Без поцелуя на прощание - стр. 23
Седовласая женщина продолжает говорить со мной, но я не могу оторвать взгляда от знакомых людей, стоящих в конце коридора. Я не слушаю, что она мне говорит. Рядом со мной стоит Марк. Он очень сосредоточен, это видно по его лицу. Он всегда крепко сжимает губы, когда внимательно прислушивается к чему-то. Я нахожу эту привычку очень милой.
Я замечаю, что его губы начинают дрожать мелкой дрожью, он мотает головой. Он мотает головой изо всех сил. Его дыхание убыстряется, а по покрасневшим щекам начинают течь слезы. Черт побери, почему я не слушала? Чем отчаяннее я прислушиваюсь к тому, что говорят, тем сложнее мне разобрать слова. Мир тонет в посторонних шумах – отчетливый звон чайных чашек в буфете и отдаленный крик младенцев звенят у меня в ушах.
Я внезапно чувствую пронизывающую боль в груди. Мои ребра так сильно трещат с каждым вздохом, что я начинаю бояться, что они треснут. Внезапно чашки больше не звенят, младенцы замолкают, и остается только один-единственный звук – сухой, пронзительный крик. И я узнаю этот крик. Низкий, полный страданий и душераздирающий. Его издаю я. «Нет, прошу, о боже, нет!» – кричу я.
Я изо всех сил пытаюсь понять, что мне говорят. Это нечто столь ужасное, что я уже не могу контролировать свой разум. Я чувствую боль в коленях, замирая на месте, и не могу пошевелиться.
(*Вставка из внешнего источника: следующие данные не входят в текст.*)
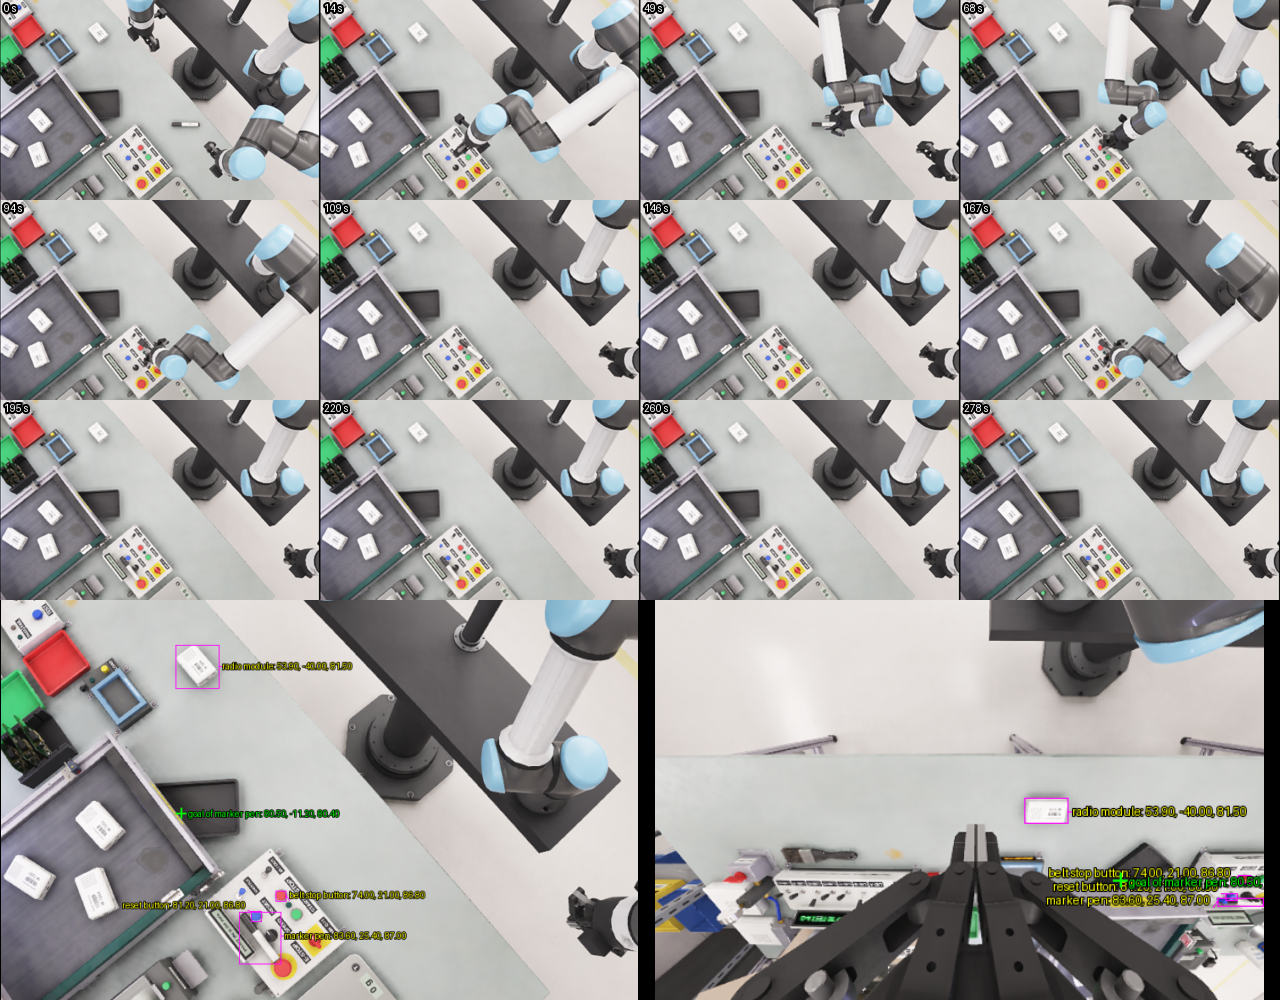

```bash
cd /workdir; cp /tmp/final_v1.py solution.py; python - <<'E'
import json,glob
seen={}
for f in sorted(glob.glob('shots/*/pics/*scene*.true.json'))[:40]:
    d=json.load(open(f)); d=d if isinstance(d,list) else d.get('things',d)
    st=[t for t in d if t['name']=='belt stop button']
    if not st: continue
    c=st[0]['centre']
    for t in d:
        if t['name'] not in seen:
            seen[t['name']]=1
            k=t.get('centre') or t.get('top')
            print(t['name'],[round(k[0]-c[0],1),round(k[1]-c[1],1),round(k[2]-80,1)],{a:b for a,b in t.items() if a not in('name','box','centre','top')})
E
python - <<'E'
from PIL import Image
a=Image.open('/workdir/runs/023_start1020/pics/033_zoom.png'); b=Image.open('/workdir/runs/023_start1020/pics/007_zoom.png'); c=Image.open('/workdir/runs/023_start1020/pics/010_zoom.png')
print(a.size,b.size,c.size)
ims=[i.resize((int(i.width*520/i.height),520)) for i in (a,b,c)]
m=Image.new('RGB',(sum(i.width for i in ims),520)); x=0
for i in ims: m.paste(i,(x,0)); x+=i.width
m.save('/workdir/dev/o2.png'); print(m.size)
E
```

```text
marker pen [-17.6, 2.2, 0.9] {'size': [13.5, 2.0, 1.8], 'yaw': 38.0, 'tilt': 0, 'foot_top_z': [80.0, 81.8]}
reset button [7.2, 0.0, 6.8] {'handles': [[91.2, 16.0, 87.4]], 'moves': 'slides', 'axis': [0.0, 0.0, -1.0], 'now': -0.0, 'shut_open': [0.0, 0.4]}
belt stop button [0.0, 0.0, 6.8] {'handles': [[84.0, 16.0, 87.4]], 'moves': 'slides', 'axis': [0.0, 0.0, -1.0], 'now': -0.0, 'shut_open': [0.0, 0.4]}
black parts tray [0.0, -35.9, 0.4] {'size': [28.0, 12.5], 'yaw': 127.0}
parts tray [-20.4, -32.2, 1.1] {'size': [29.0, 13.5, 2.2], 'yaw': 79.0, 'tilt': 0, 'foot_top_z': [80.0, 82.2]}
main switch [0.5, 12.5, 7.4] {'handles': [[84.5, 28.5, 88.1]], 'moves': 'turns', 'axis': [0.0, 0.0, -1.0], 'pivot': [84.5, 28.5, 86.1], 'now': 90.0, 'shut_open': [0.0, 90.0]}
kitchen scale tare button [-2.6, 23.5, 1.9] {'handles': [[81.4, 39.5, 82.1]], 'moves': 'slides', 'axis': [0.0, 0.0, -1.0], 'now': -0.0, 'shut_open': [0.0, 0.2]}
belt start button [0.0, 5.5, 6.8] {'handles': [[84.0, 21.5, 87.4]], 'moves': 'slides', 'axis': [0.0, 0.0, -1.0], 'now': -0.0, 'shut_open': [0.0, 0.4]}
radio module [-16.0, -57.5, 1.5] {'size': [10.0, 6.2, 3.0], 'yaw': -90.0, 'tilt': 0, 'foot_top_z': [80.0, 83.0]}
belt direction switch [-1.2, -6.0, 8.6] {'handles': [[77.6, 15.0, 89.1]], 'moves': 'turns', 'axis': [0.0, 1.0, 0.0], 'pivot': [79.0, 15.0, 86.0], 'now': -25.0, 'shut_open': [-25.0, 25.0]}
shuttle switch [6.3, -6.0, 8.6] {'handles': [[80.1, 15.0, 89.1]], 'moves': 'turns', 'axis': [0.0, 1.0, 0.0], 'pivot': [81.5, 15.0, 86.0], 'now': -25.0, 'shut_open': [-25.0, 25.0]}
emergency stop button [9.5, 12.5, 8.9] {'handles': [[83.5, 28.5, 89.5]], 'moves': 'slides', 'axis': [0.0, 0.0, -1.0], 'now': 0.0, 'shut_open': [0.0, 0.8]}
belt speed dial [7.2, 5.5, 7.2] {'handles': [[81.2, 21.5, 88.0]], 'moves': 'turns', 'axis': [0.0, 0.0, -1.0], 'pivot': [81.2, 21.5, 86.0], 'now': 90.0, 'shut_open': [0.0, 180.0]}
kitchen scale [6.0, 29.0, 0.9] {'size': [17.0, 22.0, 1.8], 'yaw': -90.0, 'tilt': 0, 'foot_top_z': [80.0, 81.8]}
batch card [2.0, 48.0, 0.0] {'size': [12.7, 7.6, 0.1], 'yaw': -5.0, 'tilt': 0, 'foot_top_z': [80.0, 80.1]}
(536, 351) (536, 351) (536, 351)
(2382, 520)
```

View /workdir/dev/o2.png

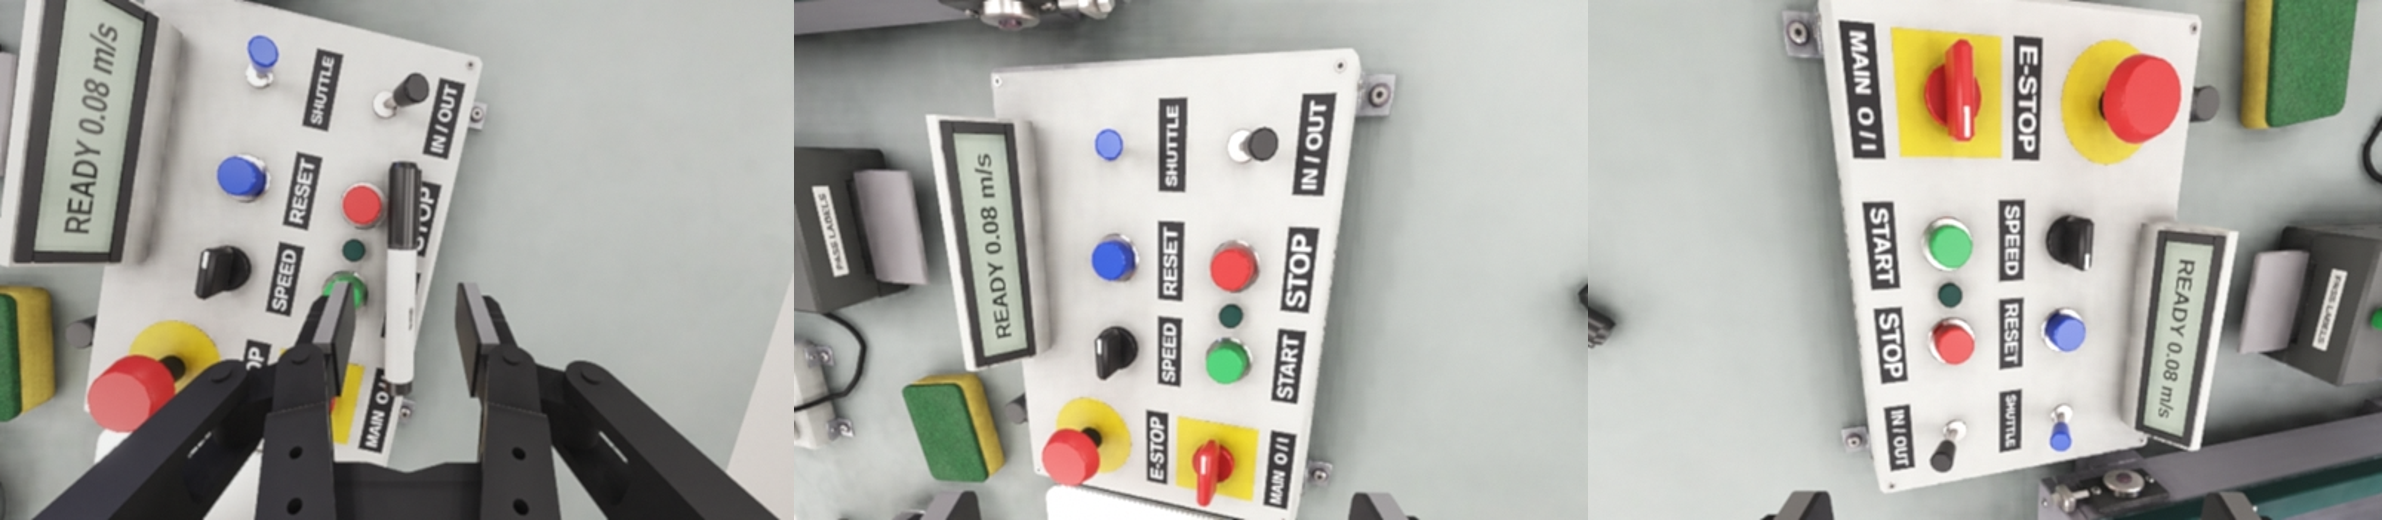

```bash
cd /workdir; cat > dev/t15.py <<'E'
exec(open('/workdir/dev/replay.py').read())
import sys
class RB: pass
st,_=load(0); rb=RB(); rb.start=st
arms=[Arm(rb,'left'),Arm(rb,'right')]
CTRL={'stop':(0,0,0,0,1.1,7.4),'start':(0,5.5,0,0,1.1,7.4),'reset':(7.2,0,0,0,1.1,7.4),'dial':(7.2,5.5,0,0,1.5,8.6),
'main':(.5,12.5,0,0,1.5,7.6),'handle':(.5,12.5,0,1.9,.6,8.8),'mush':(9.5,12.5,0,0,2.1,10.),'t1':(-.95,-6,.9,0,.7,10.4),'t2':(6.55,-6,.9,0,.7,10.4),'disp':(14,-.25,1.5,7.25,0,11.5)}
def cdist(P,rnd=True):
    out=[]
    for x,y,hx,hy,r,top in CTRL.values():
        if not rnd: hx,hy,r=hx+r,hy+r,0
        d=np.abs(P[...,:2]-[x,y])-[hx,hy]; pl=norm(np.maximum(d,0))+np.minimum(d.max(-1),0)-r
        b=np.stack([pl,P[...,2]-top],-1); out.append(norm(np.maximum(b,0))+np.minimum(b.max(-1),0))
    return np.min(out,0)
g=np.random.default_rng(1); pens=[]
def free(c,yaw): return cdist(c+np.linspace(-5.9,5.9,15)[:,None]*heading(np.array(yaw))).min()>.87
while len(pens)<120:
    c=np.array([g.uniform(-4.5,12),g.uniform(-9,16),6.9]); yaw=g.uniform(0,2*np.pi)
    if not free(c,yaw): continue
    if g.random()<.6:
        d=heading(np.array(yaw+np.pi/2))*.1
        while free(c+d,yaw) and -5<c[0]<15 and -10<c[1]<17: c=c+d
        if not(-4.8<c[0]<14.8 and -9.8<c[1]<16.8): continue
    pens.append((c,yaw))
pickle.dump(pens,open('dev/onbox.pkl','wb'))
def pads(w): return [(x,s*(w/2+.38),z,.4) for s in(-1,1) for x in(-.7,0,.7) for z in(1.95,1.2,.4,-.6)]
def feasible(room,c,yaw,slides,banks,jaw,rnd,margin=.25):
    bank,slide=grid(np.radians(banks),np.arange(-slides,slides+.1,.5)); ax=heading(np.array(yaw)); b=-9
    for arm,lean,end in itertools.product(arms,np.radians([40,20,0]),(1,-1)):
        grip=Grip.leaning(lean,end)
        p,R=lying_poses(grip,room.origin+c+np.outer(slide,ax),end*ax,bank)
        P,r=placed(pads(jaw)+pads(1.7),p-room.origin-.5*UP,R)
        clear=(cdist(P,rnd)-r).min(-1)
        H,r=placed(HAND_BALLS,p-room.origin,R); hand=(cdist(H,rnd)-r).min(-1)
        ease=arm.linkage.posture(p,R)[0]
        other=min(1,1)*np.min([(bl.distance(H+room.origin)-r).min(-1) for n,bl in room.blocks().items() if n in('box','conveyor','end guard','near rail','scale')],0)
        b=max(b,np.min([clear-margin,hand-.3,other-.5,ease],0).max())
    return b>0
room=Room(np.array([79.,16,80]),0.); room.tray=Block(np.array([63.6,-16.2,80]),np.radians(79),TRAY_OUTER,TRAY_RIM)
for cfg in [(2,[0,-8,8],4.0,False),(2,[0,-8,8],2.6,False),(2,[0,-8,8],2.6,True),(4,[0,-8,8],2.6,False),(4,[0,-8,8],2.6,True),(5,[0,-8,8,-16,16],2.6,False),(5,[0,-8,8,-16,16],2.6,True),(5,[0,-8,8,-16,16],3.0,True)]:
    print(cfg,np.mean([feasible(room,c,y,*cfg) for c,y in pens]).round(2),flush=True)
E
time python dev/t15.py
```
Окружающая обстановка подергивается темной дымкой, возникающей в уголках моего сознания, и мне трудно сосредоточиться на мужчине, стоящем вдали. Он отошел от пары в конце коридора, и теперь, похоже, я стала его новой мишенью. Он бежит ко мне. Стук его быстрых шагов по плиточному полу подчеркивает то, что он торопится. Чем ближе он подходит, тем более расплывчатым становится его лицо. Но он внезапно оказывается так близко, что я могу разглядеть, что написано на бейджике, прикрепленном к его клетчатой рубашке. Это определенно, он. Это доктор Хэммонд.
Из моих мрачных мыслей меня вырывает голос Марка, вернувшегося в спальню.
– Лаура, ты собираешься одеваться или как? – говорит он. – Ты уже сто лет копаешься. Нет смысла избегать происходящего. Ты знаешь, что должна спуститься вниз. Давай же, тебе станет от этого легче.
Марк швыряет в меня потертые треники и одну из своих старых футболок:
– Давай быстрее. Прошу тебя.
Я слегка наклоняю голову и жду, что Марк поцелует меня в щеку.
– Я буду готова через минуту – позову, когда оденусь. Обещаю.
Я жду, пока Марк уйдет, чтобы натянуть футболку, и мне в нос ударяет знакомый запах. Пластилин? Должно быть, недавно, играя с детьми, я надевала его футболку. Головокружительное волнение рябью расходится у меня в животе. Я с нетерпением жду того, что проснусь однажды утром и все мои воспоминания вновь будут четкими. Это все равно что найти старый фотоальбом, в который не заглядывала годами. Я предамся воспоминаниям и посмеюсь над жуткой модой и ужасными прическами. Я все время чувствую, что уже близка к цели и смогу вспомнить все со дня на день. Идеальный способ взбодриться – это голова, полная воспоминаний о том, как я весело проводила время с детьми. Я ложусь обратно на кровать, закрываю глаза и наслаждаюсь запахом.
Дальние родственники жмут мне руку и целуют меня в щеку. Я фокусируюсь на знакомом запахе пластилина, но он ускользает от меня. Мои органы чувств захлестывает новый запах. До меня доносится грубый аромат дешевого ладана. Мысленно я следую за этим запахом. Он приводит меня в игровую комнату, где я обнаруживаю тонкие белые свечи, мерцающие на маленьком невысоком столике, притаившемся в углу. Я ожидаю увидеть, что пол усыпан игрушками, плюшевыми медвежатами и парочкой сломанных мелков, но на меня смотрит идеально отполированный, скрипящий от чистоты деревянный пол из красного дуба. Эта игровая комната мне незнакома. Все игрушки сложены в коробки, помечены и убраны так высоко, что дети не смогли бы до них дотянуться. Не остается ни единого намека на то, что в этой жутко меланхоличной комнате когда-то играли дети.